The Army had also tested the T148, a semi-automatic grenade launcher that could roll three rounds in the air before hitting the ground. But his side-feeding magazine often got stuck on the GI tract, got stuck in heavy brush, or got damaged by debris and mud, causing jams, according to Rottman. After little field testing, the prototype was scrapped in 1960.
Fire And Maneuver 2.0
The need for an independent launcher that can get some grenades down ricky tic without colliding together met the China Lake monster 8-pound pumped grenade launcher, which had the weight of three 40mm grenades - but, according to Rottman, thought veteran grenadiers. outside the way to carry two more extras, one in the chamber, and the second on the lift plate, which carries the ammunition from the feeding way to the chamber. The force was created at the Naval Weapons Center in China Lake, California in 1968, and was mainly raised by Navy SEALs from Vietnam.
China Lake, however, was a one-trick pony: Any 40mm round except for a large burst was prone to jamming.

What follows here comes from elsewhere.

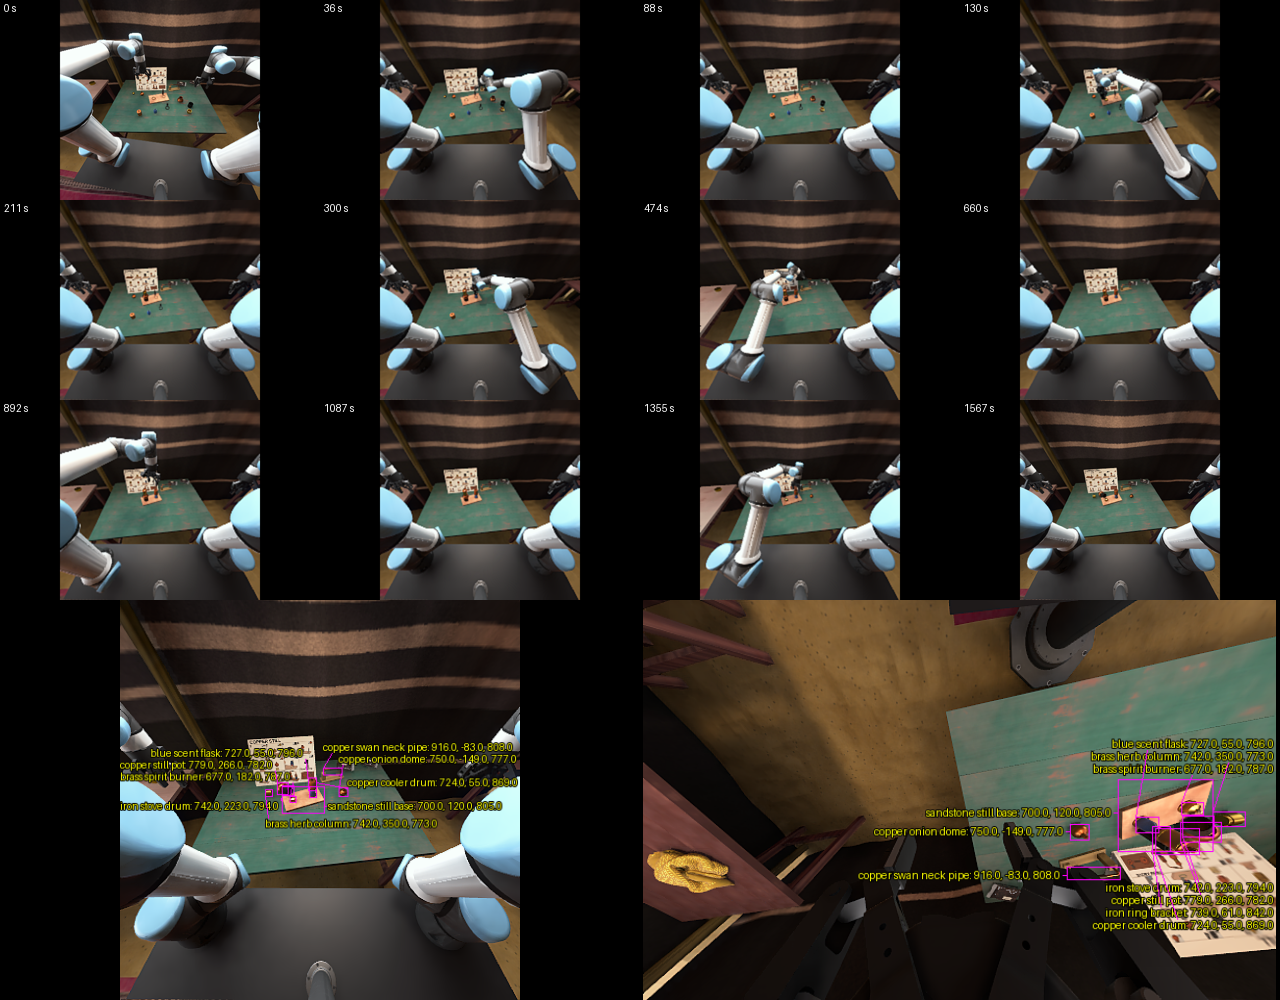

Only a handful of weapons were made, probably between 16 and 50 — which is as high as serial numbers go — and only four are known to survive, safely preserved in museums, Rottman writes.
In May 1963, the US military looked at adding an under-the-hole grenade to the newly developed M16 rifle, War Is Boring. After a few mishaps with the XM-148 - the mounted gun was irregular, difficult to clean, and prone to breakage - the military got the M203.
The first M203s reached the US military in Vietnam in 1969, where they were well received: The launcher was tough, reliable, and less likely to fail in heavy jungle growth than the XM-148. For the first time since the hand grenades of World War II, infantry and fire brigades were able to fire a grenade without firing a gun - or loading a grenade.